Conflitos da fé, arte e ciência
Uma das marcas mais «traumáticas» da relação entre a fé cristã e a cultura, ao longo dos últimos três ou quatro séculos é, sem dúvida, o conflito entre fé, ciência e arte. O momento cultural actual, após a superação de posições extremas, quer da ciência, quer da arte, quer da própria Igreja, parece propício à recuperação do diálogo entre essas actividades humanas fundamentais.
A ciência, após o abandono das suas pretensões totalizantes e absolutas, encontra-se cada vez mais aberta à sua integração numa perspectiva mais abrangente da realidade, sem perder a sua legítima autonomia de funcionamento. A arte, após um percurso sinuoso pela destruição e metamorfose de toda a herança cultural, está cada vez mais consciente da sua relação com essa tradição, assim como com a dimensão religiosa do ser humano, percorrendo cada vez mais caminhos explícitos de transcendência.

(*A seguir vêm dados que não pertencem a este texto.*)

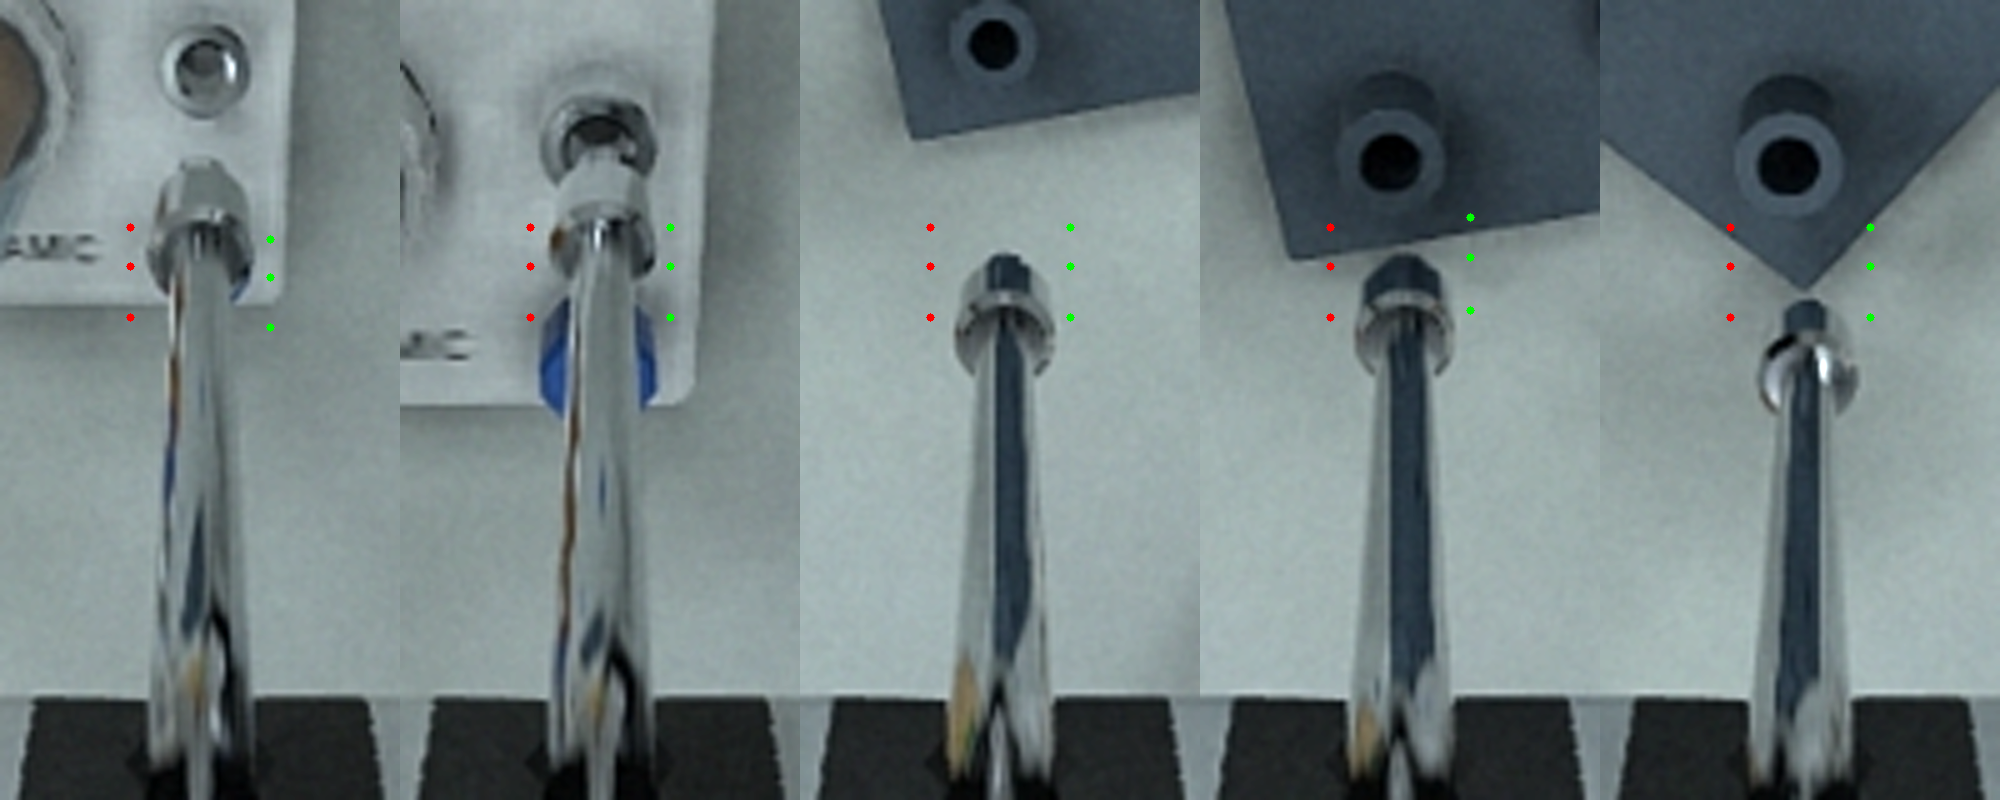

Por seu turno, a Igreja assumiu claramente o facto de que a fé cristã não precisa de entrar em conflito directo com essas actividades, naquilo em que a respectiva autonomia o justifica. O respeito por essa autonomia não contradiz a atitude crente, pois trata-se de dimensões diferentes da actividade humana.
Por outro lado, cada vez mais a fé cristã se torna consciente de que não pode ausentar-se da relação quotidiana com essas – e outras – actividades, uma vez que elas fazem parte da vida dos seres humanos e esta não pode separar-se da dimensão religiosa ou da atitude crente. Um dos grandes desafios da cultura actual à transmissão da fé consiste, precisamente, na necessidade de relacionar de modo fértil a vivência da fé com essas realizações culturais que são, sem dúvida, das mais profundas que uma cultura pode conhecer, a ponto de serem, muitas vezes, identificadas com a própria cultura. A transmissão da fé terá que, por um lado, aprender com o contributo de todos os humanos que se dedicam a essas actividades e, por outro lado, deverá orientá-las para a sua verdadeira finalidade, colocando-as ao serviço da humanização de todos os seres humanos e, desse modo, ao serviço da construção do Reino de Deus.